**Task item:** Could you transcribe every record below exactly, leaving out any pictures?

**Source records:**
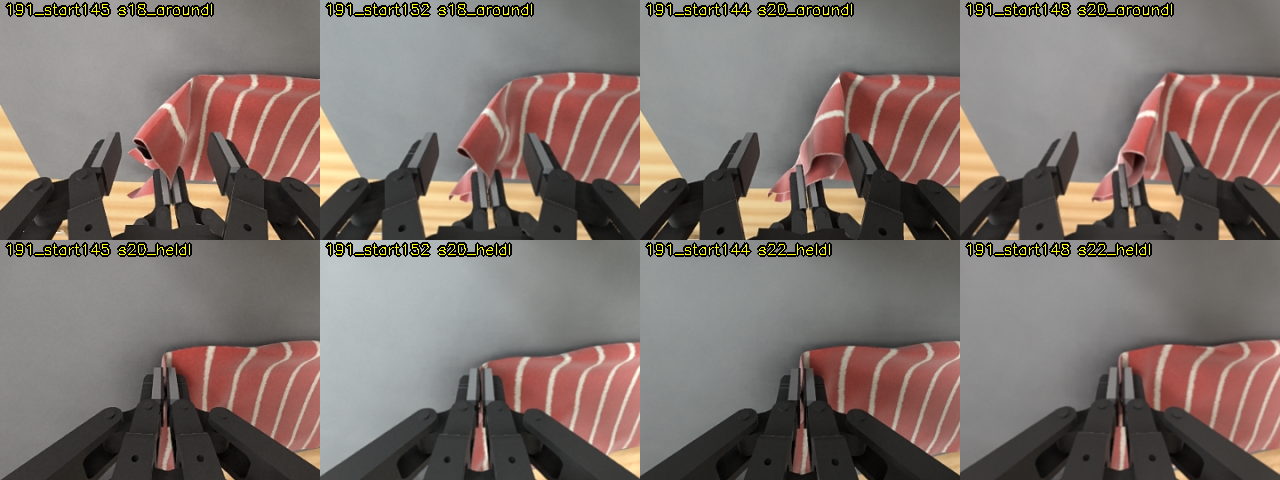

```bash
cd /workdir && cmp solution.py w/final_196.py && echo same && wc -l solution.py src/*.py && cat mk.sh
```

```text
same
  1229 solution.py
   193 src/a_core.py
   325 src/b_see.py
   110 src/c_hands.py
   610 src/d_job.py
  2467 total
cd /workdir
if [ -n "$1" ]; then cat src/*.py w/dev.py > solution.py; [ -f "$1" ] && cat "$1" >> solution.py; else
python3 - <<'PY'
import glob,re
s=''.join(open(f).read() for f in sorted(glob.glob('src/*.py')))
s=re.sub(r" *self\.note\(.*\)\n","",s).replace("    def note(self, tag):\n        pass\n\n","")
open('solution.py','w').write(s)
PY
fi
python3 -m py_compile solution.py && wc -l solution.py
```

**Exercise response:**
```bash
cd /workdir && cmp solution.py w/final_196.py && echo same && wc -l solution.py src/*.py && cat mk.sh
```

```text
same
  1229 solution.py
   193 src/a_core.py
   325 src/b_see.py
   110 src/c_hands.py
   610 src/d_job.py
  2467 total
cd /workdir
if [ -n "$1" ]; then cat src/*.py w/dev.py > solution.py; [ -f "$1" ] && cat "$1" >> solution.py; else
python3 - <<'PY'
import glob,re
s=''.join(open(f).read() for f in sorted(glob.glob('src/*.py')))
s=re.sub(r" *self\.note\(.*\)\n","",s).replace("    def note(self, tag):\n        pass\n\n","")
open('solution.py','w').write(s)
PY
fi
python3 -m py_compile solution.py && wc -l solution.py
```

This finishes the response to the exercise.